Art History and Aesthetics Investigates: The Kunsthochschule in Five Decades (1910-1960)

The research of Art Studies (Prof. Kai-Uwe Hemken) on the history of the Kunsthochschule Kassel is picking up speed again: After the pandemic had massively slowed down the activities (archive visits, interviews, library research), Prof. Hemken with the support of his assistant Constanze Venjakob (M.A.), has once again gathered a group of students of Art Studies in order to open up the history of the Kunsthochschule of the years from 1910 to 1960. The previous research, which was also carried out with a group of students as part of a project seminar by Prof. Hemken, is now completed by the first further findings.
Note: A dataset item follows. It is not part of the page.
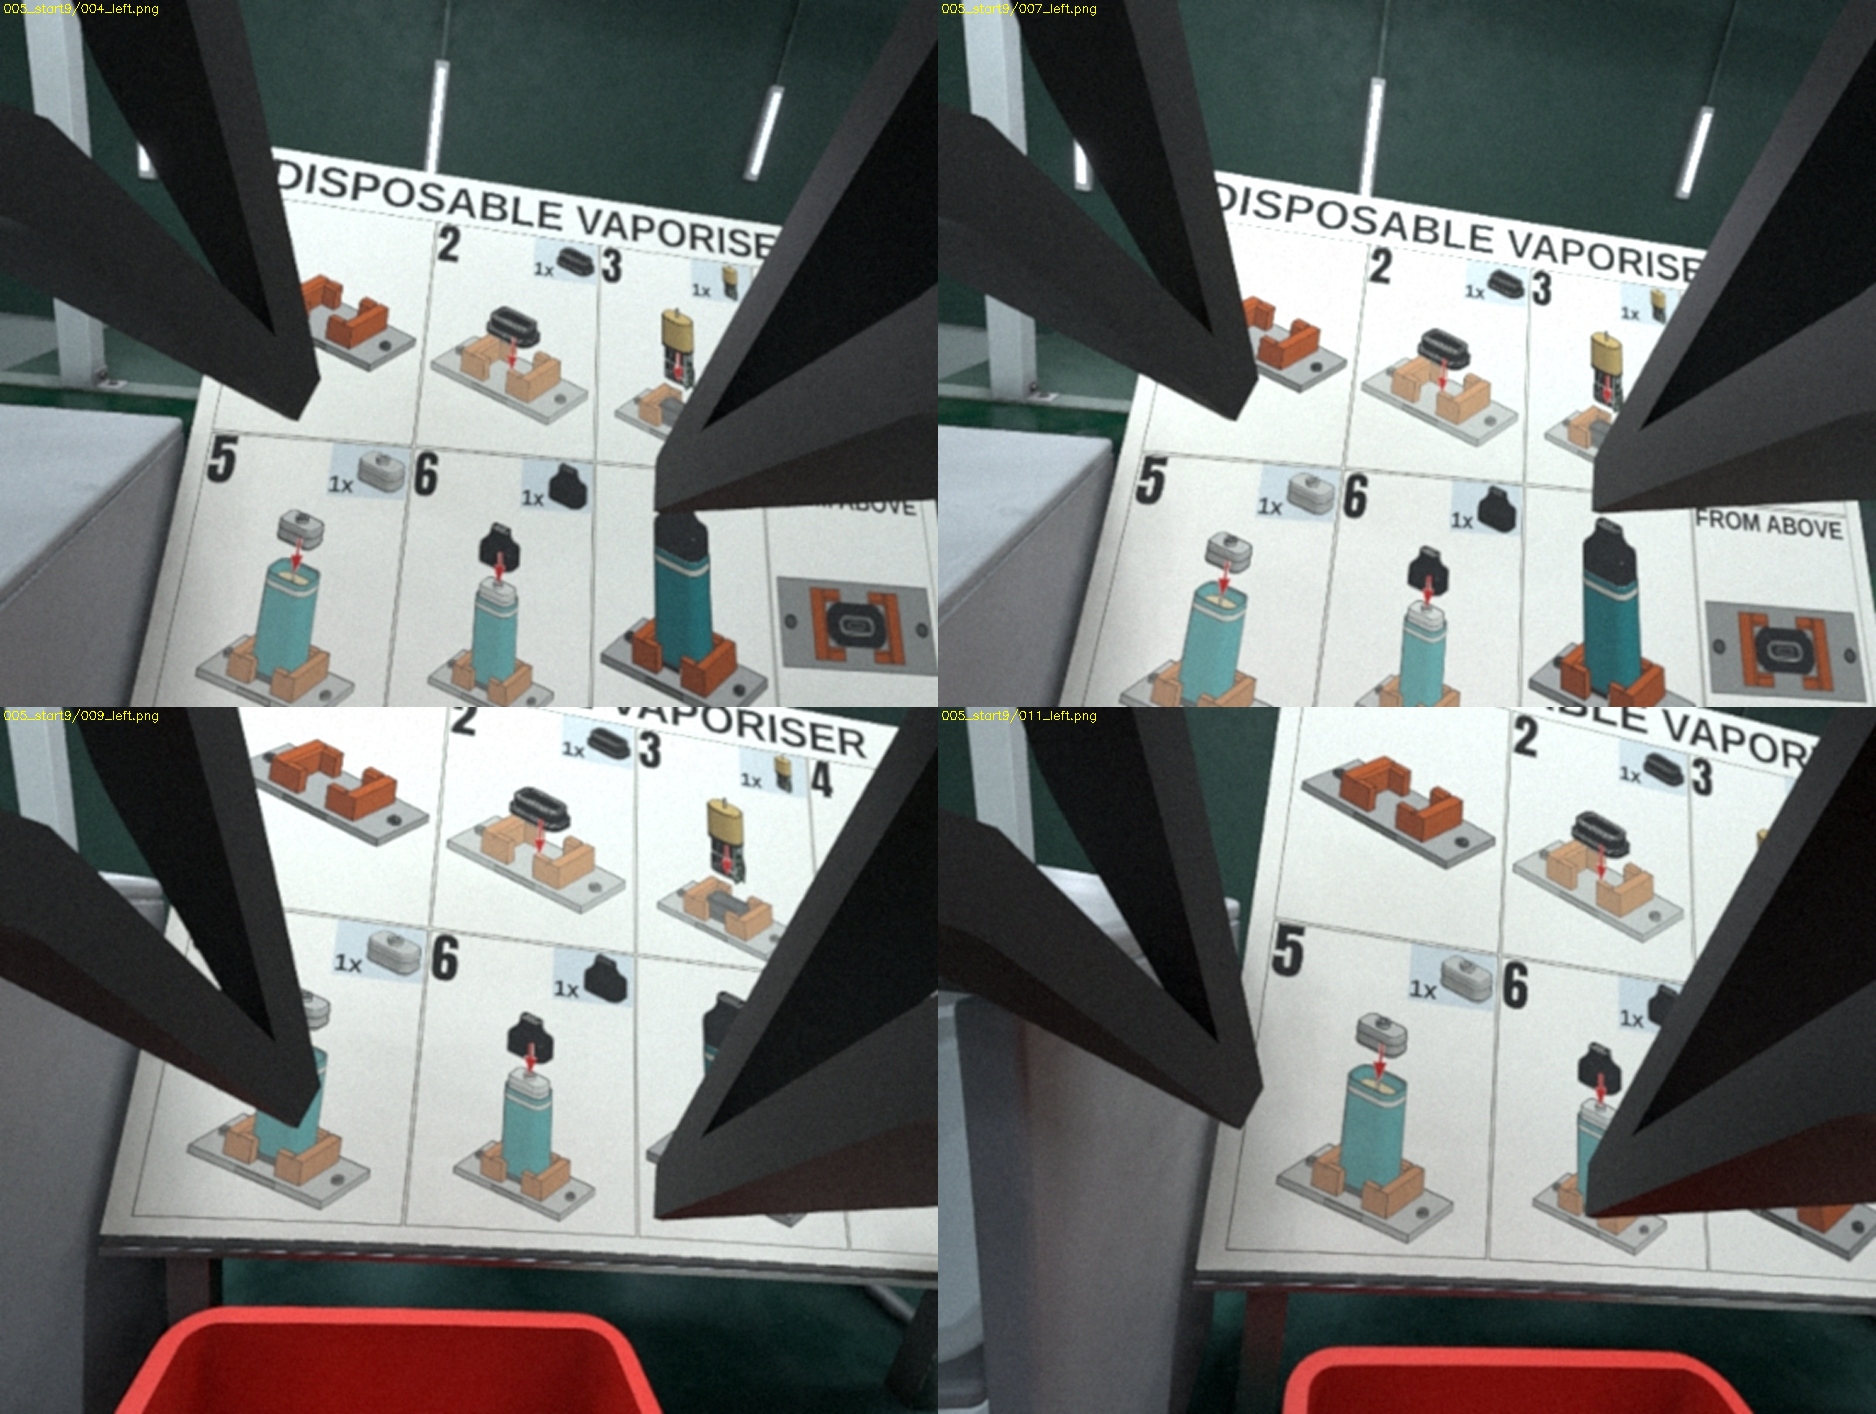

In brief, it can already be stated that Carl Bantzer, former director, under pressure from the students of the time and under the impression of the November Revolution, had given the students a greater say and had set up a program to support the students (prizes, exhibitions). In the 1920s, the academy in Kassel was not only a stronghold of Expressionism and New Objectivity in Germany, but was also considered, along with the academies in Berlin, Breslau, Düsseldorf and Königsberg, to be one of the most progressive training centers for budding artists. A predicate that was explicitly named by the Ministry for Science, Art and National Education in Berlin. The fact that the art academy was closed during the National Socialist era due to previous cost-cutting measures on the part of the ministry does not correspond to the facts: Rather, in the spring of 1935, a Nazi scholarship program was established by elite students who came from all over the national territory. Prof. Kay Nebel had implemented this program together with Prof. Ludwig Thormaehlen (formerly of Kronprinzenpalais), who had been specially sent to Kassel for this task. One of the scholarship holders at the time made it to the Great German Art Exhibition in Munich three times and was given a full-page illustration in a propagandistic art magazine of the time.

In the 1950s, the college included a number of avant-garde artists of the 1920s, for example Hans Leistikow, Fritz Winter and Theo Otto. There was intensive exhibition activity (in close cooperation with the Kunstverein Kassel), which could point to a comparable commitment in the 1920s and had already taken place before the first documenta. A presentation of works by students and professors took place parallel to the first documenta at the Kunstverein. It should not go unmentioned that a special accompanying program was also realized at that time, in the context of which lectures by Johannes Itten and Tut Schlemmer were offered. Also the legendary exhibition 'Die gute Form' (Max Bill) was shown in the rooms of the then Werkakademie (later Kunsthochschule).

The research of art science in Kassel finds support from not a few institutions and personalities all over Germany, among others: Landesmuseum Kassel, Stadtarchiv Kassel, Staatsarchiv Marburg, Von der Heydt Museum Wuppertal, Stiftung Thormaehlen, Kunsthalle Kiel.